Large-Scale Attack?: China protested fiercely against spying allegations from America

Rosenstein slammed Beijing for repeatedly violating a pledge made by Xi to then-president Barack Obama in 2015 to halt cyber-attacks on U.S. companies and commercial infrastructure.

NASA and the US Navy were among those allegedly targeted in a programme the US Justice Department said also hit a major bank, telecom companies and healthcare providers in 12 countries.

"Just as when the Obama administration did it, indicting a handful of Chinese agents out of the tens of thousands involved in economic espionage is necessary but not important", Derek Scissors, a China analyst at the American Enterprise Institute, told reporters.

Hampton said the Chinese hacking activity was "counter to the commitment all APEC economies, including China, made in November 2016". "But the evidence suggests that China may not intend to live up to its promises".

Dr Robert Williams, executive director of Yale Law School's Paul Tsai China Centre, said the allegations added considerably to a growing body of evidence that China had not dialled back its commercial cyber espionage in the way United States officials had hoped it would after the 2015 Obama-Xi agreement.

"These activities must stop", he said in a statement.

"It has always been an open secret that USA federal agencies hacked and monitored foreign governments, companies and individuals", Hua said.

According to the American authorities, it is Zhu Hua and Zhang Shilong, who are part of the hacker group "Advanced Persistent Threat 10" and now reside in China.

According to the indictment, filed in a federal court in NY, the group has been conducting extensive campaigns of global intrusions into computer systems since at least 2006.

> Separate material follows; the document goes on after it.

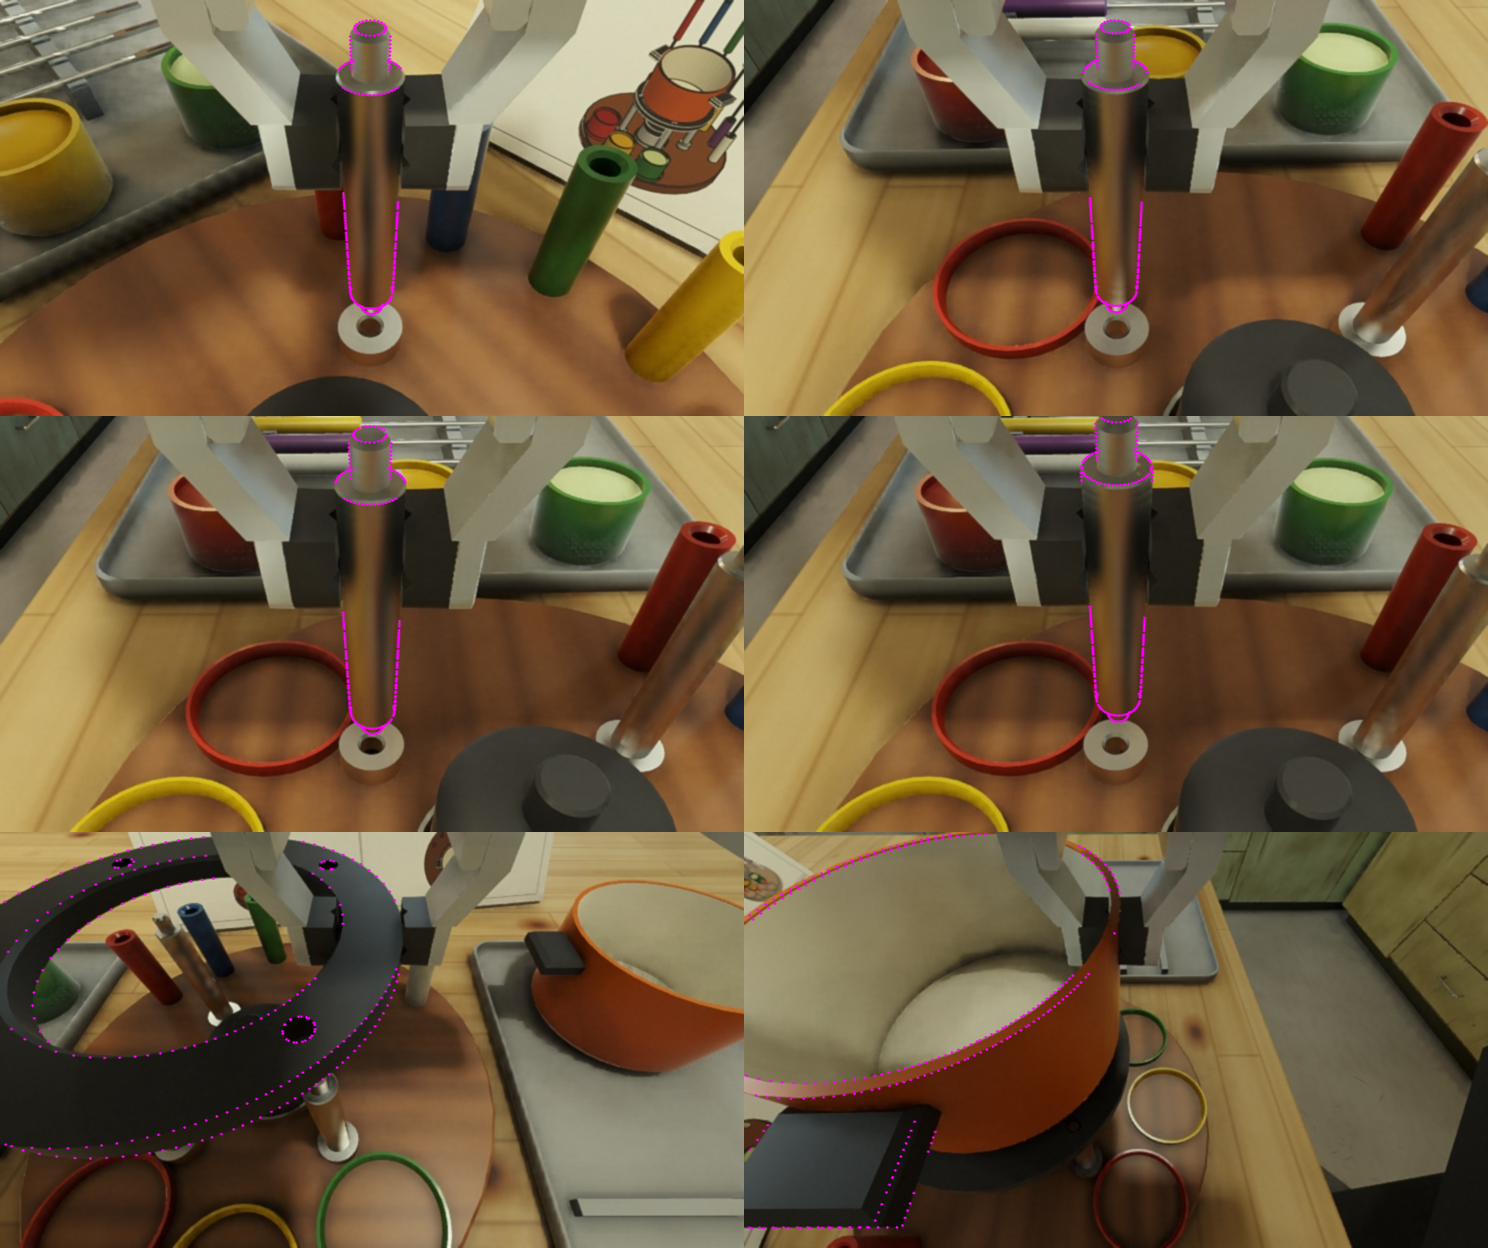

"Demonstrating a violation would require compiling data into an end-to-end narrative; compiling evidence that Chinese intelligence or military officials not only conducted the theft of intellectual property, but then passed that information to a Chinese company, which then used it in a product in a competitive situation with a USA business".

USA officials say the alleged hackers obtained information on several major American corporations and almost a dozen other nations.

The charges come amid growing tension between Washington and Beijing over trade policy, military friction in the South China Sea and Chinese ventures in Africa and Latin America. USA authorities said the two worked in association with China's Ministry of State Security.

China said the United States should drop the prosecution "to avoid serious damage to the relations between the two countries".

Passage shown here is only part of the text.